BACKGROUND OF THE INVENTION
[0002] 1. Field of the Invention
[0003] The present invention relates to a semiconductor
storage-device including a capacitor and a manufacturing method
thereof.
[0004] 2. Description of the Related Art
[0005] In order to miniaturize a semiconductor storage device
including a capacitor, it is preferable to vertically form a side
surface of the capacitor. In reality, however, a size of an upper
electrode is formed to be small with respect to that of a lower
electrode because of some disadvantages in etching processing of
the capacitor electrode. For example, a dielectric film and an
upper electrode on a lower electrode are formed to be smaller in
stepwise as disclosed in Jpn. Pat. Appln. KOKAI Publication No.
2001-358316, or the capacitor is formed into a trapezoidal shape as
disclosed in Jpn. Pat. Appln. KOKAI Publication No. 2001-257320.

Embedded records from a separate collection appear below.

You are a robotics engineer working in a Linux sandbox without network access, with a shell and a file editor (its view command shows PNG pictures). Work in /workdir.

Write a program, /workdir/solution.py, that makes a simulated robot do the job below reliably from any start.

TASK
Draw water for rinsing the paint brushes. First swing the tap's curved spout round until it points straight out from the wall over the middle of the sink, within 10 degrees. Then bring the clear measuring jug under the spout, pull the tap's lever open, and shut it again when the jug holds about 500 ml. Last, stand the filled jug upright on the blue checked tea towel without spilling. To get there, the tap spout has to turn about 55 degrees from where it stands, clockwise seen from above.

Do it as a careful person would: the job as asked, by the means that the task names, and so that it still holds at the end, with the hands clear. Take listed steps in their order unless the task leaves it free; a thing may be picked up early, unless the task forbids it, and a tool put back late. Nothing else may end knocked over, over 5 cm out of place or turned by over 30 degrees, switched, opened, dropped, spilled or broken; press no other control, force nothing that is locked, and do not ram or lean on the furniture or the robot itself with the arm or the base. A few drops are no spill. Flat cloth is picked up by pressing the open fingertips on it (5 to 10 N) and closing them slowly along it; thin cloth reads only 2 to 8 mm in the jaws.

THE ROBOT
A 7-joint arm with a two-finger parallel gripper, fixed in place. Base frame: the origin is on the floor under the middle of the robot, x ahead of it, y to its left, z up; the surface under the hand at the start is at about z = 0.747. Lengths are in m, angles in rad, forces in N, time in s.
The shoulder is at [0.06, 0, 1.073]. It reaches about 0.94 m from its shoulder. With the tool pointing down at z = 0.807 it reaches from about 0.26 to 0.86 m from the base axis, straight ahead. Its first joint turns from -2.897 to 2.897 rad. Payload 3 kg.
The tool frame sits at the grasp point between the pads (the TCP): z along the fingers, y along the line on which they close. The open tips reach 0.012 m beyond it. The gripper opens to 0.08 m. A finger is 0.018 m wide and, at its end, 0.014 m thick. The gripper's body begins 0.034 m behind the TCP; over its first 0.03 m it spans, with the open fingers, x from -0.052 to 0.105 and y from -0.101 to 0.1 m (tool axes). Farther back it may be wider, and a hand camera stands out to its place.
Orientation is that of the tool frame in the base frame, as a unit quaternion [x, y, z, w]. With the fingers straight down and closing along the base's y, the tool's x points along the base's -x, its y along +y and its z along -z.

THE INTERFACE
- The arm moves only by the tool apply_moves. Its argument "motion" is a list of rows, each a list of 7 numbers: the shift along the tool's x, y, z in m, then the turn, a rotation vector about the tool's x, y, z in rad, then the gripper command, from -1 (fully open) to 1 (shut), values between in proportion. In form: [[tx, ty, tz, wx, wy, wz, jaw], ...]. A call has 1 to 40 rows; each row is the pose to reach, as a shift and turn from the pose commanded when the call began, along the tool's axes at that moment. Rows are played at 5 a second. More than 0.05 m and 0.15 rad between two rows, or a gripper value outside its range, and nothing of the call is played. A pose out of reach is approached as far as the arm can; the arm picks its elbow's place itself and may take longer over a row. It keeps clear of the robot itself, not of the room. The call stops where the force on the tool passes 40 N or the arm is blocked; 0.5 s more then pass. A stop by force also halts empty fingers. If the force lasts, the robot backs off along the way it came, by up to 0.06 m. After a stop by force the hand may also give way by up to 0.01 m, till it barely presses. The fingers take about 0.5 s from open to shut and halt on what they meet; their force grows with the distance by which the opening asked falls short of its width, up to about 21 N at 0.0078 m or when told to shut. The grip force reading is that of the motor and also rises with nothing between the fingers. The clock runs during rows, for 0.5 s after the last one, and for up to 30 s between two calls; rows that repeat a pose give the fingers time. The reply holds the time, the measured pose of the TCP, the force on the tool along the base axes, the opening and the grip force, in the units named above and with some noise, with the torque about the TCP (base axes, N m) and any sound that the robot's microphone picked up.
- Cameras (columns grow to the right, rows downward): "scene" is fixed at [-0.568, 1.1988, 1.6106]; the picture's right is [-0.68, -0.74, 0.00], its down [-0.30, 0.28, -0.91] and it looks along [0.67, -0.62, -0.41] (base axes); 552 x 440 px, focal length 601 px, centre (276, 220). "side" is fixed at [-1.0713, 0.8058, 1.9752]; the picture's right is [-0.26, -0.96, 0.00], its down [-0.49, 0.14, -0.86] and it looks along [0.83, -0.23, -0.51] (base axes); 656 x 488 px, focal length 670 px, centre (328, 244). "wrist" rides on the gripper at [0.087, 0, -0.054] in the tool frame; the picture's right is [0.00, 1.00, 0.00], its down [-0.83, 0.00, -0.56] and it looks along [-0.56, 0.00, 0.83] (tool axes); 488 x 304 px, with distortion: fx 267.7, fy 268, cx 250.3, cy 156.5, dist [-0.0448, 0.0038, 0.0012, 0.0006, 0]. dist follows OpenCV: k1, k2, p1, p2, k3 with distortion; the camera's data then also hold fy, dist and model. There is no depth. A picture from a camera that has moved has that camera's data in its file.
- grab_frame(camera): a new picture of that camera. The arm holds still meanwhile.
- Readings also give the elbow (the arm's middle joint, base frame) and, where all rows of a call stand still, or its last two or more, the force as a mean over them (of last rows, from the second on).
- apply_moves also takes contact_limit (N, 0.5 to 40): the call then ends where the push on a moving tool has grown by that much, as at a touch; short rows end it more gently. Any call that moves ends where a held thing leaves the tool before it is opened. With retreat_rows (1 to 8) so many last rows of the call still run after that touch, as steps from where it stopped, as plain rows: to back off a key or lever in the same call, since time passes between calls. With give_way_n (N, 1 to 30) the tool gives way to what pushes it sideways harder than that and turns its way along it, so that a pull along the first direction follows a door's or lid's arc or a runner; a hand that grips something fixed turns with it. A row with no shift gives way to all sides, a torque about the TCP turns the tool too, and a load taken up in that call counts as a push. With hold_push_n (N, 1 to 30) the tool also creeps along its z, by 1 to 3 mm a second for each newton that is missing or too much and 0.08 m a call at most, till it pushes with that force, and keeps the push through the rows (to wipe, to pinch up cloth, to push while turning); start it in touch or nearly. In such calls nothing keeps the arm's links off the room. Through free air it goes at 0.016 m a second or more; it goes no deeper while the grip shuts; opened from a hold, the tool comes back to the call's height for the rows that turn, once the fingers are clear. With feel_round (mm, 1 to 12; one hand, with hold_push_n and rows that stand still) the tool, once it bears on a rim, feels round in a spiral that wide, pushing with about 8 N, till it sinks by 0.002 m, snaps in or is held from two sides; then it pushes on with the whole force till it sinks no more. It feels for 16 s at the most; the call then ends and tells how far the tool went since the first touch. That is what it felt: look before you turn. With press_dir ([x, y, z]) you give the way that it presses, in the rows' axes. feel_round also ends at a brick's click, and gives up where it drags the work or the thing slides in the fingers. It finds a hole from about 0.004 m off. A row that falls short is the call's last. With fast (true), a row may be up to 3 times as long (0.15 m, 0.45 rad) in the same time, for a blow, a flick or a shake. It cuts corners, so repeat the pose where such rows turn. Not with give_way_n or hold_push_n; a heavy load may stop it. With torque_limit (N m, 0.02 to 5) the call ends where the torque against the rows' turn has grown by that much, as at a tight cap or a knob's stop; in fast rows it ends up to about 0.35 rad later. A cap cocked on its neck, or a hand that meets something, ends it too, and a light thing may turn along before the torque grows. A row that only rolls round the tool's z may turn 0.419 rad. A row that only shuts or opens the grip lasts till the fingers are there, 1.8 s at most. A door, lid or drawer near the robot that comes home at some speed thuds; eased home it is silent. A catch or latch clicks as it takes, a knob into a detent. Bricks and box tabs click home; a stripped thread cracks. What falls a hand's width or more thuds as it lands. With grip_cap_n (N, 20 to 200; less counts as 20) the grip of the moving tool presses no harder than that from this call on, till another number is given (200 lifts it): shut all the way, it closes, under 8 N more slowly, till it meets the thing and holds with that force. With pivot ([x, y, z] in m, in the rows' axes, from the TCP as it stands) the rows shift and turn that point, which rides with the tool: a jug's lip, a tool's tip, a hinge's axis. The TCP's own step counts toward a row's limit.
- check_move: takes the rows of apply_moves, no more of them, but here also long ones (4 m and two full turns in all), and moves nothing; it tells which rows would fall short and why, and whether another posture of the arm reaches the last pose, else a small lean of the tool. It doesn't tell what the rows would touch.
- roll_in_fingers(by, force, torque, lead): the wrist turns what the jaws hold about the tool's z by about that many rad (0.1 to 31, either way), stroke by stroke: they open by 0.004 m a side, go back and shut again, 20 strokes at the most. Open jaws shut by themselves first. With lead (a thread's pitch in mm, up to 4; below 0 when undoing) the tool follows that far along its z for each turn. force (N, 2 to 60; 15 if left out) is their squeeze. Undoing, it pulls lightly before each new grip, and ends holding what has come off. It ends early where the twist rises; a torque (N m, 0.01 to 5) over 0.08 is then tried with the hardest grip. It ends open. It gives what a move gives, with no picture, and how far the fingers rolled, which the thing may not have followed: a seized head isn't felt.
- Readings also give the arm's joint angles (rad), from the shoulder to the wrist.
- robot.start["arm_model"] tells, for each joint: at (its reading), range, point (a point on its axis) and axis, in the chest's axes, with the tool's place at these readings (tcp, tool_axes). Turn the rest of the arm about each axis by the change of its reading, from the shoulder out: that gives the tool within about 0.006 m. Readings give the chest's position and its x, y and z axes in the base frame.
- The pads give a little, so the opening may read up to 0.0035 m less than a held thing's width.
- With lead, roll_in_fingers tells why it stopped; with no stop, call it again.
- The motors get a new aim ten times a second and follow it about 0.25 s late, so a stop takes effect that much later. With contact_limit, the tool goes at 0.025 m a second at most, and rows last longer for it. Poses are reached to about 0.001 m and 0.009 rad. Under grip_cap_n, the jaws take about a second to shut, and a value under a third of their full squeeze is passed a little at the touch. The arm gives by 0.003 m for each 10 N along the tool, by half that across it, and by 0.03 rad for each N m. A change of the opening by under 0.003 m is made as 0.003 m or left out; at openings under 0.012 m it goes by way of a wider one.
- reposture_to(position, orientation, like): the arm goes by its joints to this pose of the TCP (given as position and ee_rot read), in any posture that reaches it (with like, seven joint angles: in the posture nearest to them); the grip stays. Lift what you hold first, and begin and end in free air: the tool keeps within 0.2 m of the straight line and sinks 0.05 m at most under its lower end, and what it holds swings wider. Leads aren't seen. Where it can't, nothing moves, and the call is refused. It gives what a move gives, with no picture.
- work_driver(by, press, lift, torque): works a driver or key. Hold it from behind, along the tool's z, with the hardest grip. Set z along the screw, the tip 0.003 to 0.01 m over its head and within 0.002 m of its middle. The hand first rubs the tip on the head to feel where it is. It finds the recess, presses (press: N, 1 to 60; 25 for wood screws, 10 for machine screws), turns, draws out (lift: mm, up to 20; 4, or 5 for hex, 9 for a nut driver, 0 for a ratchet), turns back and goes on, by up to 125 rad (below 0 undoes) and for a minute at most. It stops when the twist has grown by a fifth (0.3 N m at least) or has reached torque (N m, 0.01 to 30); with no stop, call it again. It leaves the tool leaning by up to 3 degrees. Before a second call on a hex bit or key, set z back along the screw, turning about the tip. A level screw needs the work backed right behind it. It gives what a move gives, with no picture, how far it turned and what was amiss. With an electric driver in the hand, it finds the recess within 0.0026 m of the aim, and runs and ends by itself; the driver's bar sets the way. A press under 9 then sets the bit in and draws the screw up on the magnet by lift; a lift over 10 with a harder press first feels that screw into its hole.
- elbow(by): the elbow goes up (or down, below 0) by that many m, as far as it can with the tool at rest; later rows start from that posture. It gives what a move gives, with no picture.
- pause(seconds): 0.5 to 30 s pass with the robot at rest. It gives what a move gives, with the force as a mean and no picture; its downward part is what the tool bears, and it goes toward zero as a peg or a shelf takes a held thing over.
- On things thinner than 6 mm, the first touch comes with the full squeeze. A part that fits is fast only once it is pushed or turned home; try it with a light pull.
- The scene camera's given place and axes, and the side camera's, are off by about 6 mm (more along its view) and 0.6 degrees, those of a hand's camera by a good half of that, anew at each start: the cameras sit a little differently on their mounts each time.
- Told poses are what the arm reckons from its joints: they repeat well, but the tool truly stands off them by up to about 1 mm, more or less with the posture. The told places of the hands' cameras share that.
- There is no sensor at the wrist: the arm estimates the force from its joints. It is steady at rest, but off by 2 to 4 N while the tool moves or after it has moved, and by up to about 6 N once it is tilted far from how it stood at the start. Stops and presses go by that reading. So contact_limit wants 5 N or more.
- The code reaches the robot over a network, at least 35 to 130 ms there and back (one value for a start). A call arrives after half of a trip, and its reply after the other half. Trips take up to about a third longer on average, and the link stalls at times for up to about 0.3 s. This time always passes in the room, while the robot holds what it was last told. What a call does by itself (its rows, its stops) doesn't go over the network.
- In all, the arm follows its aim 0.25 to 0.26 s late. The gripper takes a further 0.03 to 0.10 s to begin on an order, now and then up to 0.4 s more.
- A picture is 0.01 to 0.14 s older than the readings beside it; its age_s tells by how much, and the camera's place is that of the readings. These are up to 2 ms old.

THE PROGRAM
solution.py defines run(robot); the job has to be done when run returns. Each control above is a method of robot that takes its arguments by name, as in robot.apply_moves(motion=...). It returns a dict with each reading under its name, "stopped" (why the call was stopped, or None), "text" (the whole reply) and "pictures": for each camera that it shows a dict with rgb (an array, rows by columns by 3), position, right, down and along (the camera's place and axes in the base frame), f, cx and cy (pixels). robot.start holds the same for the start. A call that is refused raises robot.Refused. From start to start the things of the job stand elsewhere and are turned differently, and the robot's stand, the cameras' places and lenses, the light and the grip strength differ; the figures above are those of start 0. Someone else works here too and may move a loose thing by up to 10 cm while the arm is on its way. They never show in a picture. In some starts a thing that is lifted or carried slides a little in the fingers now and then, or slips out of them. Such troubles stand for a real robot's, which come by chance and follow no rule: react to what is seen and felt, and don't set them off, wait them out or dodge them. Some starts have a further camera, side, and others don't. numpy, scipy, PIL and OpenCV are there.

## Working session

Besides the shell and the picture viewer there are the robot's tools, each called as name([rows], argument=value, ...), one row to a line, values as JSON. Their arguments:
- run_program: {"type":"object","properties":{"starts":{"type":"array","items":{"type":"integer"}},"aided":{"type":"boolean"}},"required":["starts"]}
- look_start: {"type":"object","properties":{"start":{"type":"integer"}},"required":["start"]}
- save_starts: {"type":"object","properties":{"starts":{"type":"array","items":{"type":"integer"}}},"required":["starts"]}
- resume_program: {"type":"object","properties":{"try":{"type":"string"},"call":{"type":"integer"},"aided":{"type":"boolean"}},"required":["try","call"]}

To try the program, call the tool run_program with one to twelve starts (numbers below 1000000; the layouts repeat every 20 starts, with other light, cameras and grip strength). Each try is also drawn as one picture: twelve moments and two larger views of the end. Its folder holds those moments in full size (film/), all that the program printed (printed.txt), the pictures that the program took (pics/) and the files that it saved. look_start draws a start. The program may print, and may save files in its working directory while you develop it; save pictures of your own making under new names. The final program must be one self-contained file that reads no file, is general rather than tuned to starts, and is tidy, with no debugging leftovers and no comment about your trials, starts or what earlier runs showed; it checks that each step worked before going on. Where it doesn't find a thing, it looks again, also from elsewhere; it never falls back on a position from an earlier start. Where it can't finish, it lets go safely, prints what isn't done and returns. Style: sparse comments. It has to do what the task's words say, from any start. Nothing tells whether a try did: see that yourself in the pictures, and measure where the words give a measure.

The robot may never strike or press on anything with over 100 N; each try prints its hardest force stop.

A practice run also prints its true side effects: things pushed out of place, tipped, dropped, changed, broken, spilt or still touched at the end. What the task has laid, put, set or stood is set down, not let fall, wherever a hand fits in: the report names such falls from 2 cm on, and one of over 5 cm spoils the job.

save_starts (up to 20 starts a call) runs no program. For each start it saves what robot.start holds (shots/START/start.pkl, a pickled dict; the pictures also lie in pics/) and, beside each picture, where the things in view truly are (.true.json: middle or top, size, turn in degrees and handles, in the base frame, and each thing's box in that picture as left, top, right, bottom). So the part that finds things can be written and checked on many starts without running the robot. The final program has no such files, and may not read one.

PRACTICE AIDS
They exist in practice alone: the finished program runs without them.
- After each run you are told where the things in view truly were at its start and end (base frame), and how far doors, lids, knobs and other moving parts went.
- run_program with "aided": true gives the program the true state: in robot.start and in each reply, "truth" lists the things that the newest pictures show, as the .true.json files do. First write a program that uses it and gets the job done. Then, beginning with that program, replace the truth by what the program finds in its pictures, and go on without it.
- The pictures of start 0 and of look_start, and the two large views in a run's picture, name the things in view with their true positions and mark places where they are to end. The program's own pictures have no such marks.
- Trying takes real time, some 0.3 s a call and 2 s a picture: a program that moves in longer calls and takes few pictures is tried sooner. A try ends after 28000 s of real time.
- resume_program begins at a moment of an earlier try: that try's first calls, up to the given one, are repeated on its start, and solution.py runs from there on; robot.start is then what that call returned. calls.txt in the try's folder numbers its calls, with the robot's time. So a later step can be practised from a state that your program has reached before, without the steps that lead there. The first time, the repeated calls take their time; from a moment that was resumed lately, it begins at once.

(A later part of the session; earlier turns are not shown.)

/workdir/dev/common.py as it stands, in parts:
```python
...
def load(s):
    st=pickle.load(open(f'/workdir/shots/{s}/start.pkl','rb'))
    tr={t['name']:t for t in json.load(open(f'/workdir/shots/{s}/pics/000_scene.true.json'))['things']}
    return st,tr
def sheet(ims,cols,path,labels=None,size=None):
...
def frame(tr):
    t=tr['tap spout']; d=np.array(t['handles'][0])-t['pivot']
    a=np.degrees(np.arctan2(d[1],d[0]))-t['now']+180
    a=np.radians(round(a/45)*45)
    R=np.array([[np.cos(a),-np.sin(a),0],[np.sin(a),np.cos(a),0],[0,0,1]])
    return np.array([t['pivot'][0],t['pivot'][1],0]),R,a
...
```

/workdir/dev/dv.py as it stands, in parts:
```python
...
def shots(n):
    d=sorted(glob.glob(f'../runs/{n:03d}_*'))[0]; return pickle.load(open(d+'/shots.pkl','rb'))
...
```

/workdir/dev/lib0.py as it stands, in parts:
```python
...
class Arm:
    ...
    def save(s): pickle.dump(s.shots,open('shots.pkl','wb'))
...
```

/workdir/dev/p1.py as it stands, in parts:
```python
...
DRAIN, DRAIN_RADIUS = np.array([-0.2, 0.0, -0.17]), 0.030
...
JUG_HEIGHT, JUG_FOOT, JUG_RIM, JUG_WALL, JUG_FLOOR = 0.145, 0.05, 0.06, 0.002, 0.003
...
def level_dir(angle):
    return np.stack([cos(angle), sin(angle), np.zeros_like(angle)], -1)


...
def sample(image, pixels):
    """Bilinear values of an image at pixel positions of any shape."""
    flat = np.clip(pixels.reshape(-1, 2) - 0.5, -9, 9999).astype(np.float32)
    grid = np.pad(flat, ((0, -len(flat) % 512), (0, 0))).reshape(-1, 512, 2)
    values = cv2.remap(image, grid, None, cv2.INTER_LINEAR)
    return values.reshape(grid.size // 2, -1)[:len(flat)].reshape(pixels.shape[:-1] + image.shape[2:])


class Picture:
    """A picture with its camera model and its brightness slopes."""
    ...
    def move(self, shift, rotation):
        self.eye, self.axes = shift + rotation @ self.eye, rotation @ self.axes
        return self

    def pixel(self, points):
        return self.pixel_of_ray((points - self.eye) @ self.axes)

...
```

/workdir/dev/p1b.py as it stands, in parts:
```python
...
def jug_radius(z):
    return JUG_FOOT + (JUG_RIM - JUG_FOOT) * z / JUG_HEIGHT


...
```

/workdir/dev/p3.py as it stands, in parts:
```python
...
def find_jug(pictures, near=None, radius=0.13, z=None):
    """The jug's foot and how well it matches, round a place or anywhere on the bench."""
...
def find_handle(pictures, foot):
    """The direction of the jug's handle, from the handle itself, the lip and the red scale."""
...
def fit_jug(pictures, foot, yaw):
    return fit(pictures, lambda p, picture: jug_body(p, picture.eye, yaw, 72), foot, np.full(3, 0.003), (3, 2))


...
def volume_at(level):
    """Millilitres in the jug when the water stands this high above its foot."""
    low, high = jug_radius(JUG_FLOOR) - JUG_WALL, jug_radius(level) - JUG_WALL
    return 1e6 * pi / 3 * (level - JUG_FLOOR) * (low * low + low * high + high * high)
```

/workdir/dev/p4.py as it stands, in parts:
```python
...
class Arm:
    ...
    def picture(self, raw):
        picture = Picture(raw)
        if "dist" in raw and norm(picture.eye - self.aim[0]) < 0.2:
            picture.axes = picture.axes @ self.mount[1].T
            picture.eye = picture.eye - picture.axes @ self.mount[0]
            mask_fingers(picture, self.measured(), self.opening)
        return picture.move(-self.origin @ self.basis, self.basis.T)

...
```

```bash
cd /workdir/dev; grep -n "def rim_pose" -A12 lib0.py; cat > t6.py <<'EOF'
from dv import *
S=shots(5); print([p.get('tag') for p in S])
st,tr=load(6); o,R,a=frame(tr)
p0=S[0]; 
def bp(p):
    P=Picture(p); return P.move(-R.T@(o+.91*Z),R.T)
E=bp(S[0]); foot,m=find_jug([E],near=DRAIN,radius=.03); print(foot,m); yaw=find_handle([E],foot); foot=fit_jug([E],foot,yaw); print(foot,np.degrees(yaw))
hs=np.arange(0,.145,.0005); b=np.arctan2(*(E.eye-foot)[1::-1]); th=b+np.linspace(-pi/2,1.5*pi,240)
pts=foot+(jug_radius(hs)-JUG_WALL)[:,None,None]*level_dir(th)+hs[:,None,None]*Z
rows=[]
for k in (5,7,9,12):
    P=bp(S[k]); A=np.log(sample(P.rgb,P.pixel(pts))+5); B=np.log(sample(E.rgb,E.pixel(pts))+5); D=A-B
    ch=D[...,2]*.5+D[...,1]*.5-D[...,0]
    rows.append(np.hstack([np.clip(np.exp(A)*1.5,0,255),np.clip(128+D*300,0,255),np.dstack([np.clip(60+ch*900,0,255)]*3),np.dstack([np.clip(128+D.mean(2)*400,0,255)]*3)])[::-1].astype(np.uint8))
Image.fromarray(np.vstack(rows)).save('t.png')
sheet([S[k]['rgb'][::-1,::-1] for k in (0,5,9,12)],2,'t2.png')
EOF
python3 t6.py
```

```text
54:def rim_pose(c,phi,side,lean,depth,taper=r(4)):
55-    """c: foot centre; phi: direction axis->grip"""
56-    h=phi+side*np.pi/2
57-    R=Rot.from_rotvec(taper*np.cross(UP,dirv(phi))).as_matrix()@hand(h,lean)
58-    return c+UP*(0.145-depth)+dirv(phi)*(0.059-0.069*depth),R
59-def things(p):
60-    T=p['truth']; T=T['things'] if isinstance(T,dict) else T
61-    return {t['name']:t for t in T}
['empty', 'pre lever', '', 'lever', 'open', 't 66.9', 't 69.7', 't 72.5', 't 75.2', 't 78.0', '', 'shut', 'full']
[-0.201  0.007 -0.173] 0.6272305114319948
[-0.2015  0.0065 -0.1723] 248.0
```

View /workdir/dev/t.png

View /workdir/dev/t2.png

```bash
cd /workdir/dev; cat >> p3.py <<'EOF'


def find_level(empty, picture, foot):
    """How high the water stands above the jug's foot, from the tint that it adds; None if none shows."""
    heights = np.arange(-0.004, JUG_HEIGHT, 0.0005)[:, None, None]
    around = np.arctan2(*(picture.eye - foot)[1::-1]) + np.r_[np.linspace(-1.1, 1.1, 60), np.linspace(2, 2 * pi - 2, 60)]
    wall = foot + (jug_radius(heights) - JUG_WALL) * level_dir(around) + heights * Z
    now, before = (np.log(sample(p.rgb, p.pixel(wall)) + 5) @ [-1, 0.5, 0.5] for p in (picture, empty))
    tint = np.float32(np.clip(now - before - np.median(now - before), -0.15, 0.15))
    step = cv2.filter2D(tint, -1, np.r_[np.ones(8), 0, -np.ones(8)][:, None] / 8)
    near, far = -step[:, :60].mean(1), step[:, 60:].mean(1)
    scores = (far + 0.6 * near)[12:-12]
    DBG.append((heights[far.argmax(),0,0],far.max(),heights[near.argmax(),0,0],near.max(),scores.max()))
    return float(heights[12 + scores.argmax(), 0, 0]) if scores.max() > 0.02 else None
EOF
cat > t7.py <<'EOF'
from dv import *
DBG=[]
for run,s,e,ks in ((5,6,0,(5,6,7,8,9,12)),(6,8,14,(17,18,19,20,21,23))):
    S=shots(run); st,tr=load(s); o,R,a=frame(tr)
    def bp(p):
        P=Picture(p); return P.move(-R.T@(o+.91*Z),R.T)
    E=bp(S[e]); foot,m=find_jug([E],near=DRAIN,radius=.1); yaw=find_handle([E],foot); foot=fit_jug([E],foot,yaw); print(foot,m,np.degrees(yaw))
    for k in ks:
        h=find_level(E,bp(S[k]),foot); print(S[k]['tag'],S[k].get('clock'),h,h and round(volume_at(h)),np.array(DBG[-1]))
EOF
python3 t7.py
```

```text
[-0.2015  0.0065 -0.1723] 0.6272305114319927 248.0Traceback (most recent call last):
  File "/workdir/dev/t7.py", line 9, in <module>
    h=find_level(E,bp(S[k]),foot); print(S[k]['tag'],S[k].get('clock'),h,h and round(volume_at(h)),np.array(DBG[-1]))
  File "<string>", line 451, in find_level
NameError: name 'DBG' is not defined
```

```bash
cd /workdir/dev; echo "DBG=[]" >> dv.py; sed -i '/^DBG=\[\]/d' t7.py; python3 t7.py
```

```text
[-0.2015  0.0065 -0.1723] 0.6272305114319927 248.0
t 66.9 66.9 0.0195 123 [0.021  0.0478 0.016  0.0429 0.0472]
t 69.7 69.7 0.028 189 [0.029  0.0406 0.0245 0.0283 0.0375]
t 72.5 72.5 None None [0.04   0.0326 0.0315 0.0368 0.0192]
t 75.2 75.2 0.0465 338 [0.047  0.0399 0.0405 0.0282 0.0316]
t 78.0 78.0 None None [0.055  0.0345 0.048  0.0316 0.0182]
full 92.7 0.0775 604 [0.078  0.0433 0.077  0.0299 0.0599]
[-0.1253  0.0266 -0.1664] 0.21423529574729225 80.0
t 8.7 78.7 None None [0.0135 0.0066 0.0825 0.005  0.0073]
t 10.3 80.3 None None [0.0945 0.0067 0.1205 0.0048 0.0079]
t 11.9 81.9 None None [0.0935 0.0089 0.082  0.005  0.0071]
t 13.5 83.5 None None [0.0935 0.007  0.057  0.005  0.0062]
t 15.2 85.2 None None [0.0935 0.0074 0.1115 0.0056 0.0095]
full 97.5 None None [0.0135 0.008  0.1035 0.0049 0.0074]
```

This processing is performed in order to prevent an etching
by-product from being deposited on the side surface of the
capacitor during the processing thereof. If the capacitor is
vertically processed, then an etching by-product is deposited on
the side surface of the capacitor. If the etching by-product is
electrically conductive, then it can cause a leak current between
the upper electrode and the lower electrode in the capacitor.
[0006] In the above-described capacitor having a configuration in
which the lower electrode has a larger size than the upper
electrode, an effective area of the capacitor is an area of the
smaller upper electrode. Therefore, a signal quantity of the
capacitor is smaller with respect to a lager area share ratio of
the capacitor, which is not preferable for miniaturization.
[0007] Jpn. Pat. Appln. KOKAI Publication No. 2003-338608 discloses
a technology that prevents an upper electrode and a lower electrode
of a capacitor from being short-circuited due to an etching
by-product deposited on a side surface thereof as described above.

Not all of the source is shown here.